May 24, 2012 (10:04 am)
What's doubly bizarre is that this model is expensive not because it is rare in itself but because it's in a rare color. Is this for real? I can't imagine someone spending that much for a production glitch.
#297 of 366 Re: . [Mr_Shiftright]
by fintail
May 24, 2012 (11:04 am)
For toys like this, variations are the rarity, primarily paint and wheels. A normal yellow mint in box version of that car would be lucky to hit 1% of the value of the red car.
May 24, 2012 (12:05 pm)
this sounds like the tulip bubble all over again. One day, a group of people are going to wake up, point to that little yellow toy, and say: "Wait a minute, this isn't worth $10,000!"
And suddenly, it won't be.
#299 of 366 Re: . [Mr_Shiftright]
by fintail
May 24, 2012 (12:47 pm)
Actually, I suspect that car was worth more 20 years ago than now - the internet redefined the market for most collectors, bringing once unknown items out of closets and attics for the world to see. All it takes is two fanatics.
May 24, 2012 (1:46 pm)
True--for something this esoteric--something that has no inherent value--you need a very trained and knowledgable audience. If it were a real car, or a work of art, well at least that would always be there no matter what anyone thought...but with this, if the audience grows gray and goes away, I don't see the next generation taking this up, at least not at these prices.
I suppose it's like comic books--but I think comic books have a much wider fan base...dunno...
#301 of 366 Re: . [Mr_Shiftright]
by texases
May 24, 2012 (2:09 pm)
I'f I'm spending $900 on a car model, it's going to be one of those super-detailed ones, or maybe three of them...
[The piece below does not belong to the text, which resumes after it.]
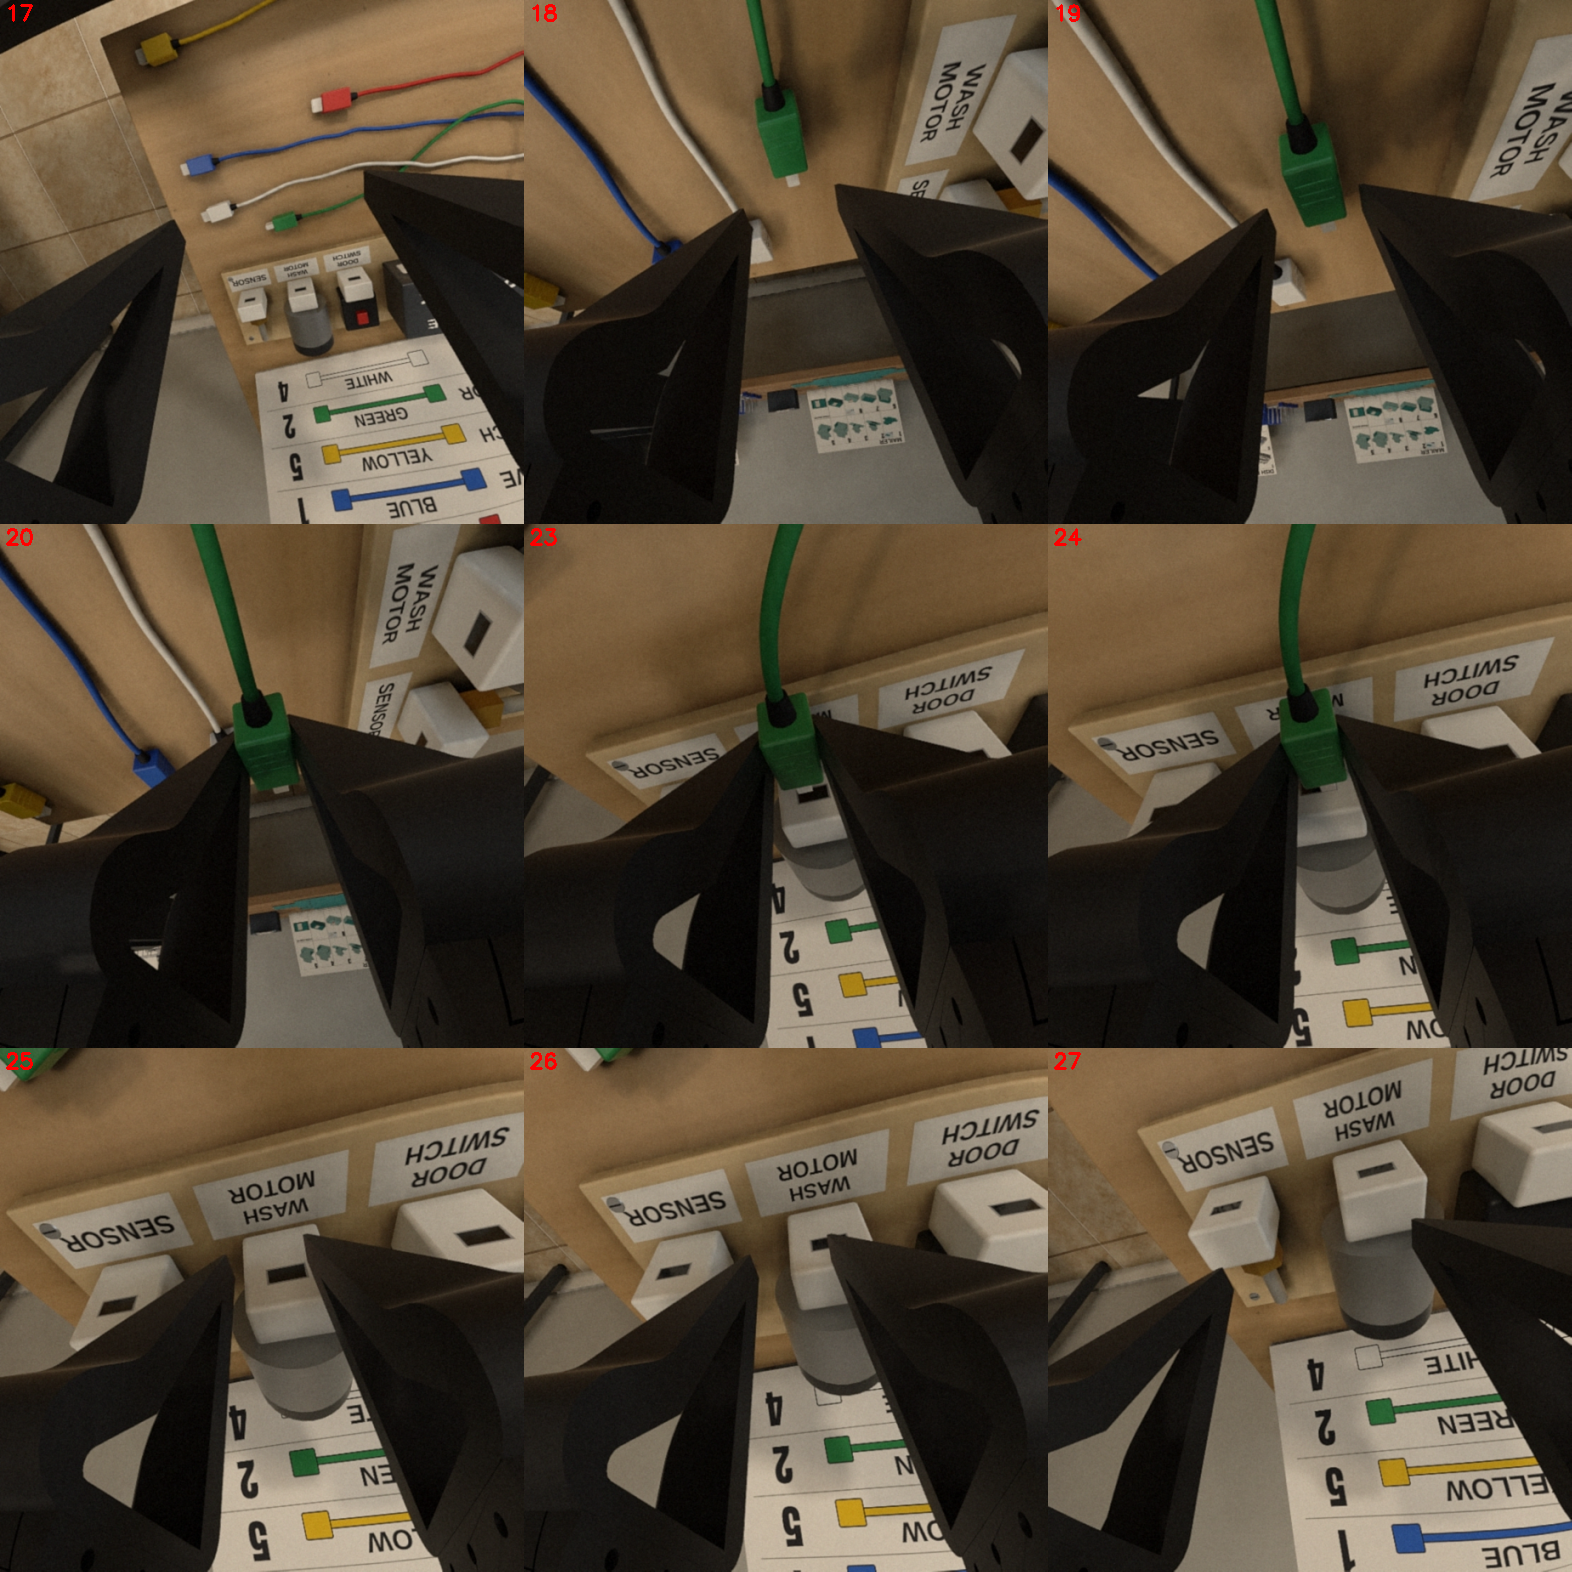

#302 of 366 Re: . [Mr_Shiftright]
by fintail
May 24, 2012 (2:41 pm)
That will eventually be the undoing of the market - when the boomers start kicking off. I don't see many under 40 collecting 50s-60s era toy cars. The next generations won't have the nostalgia nor the disposable income. But, they aren't too old yet, so there will be a few decades of stable prices for vintage diecast.
I think the fan base might be larger than comic books, as it is global - people collect the toys in Asia, Europe, and the Americas. I don't see it acting like modern baseball cards, which are worthless now.
#303 of 366 Re: . [texases]
by fintail
May 24, 2012 (2:42 pm)
These are meant more as old toys than scale models, sentimental objects. Still...I have a hard time at the $100 level, not to mention 10 or 50 times that.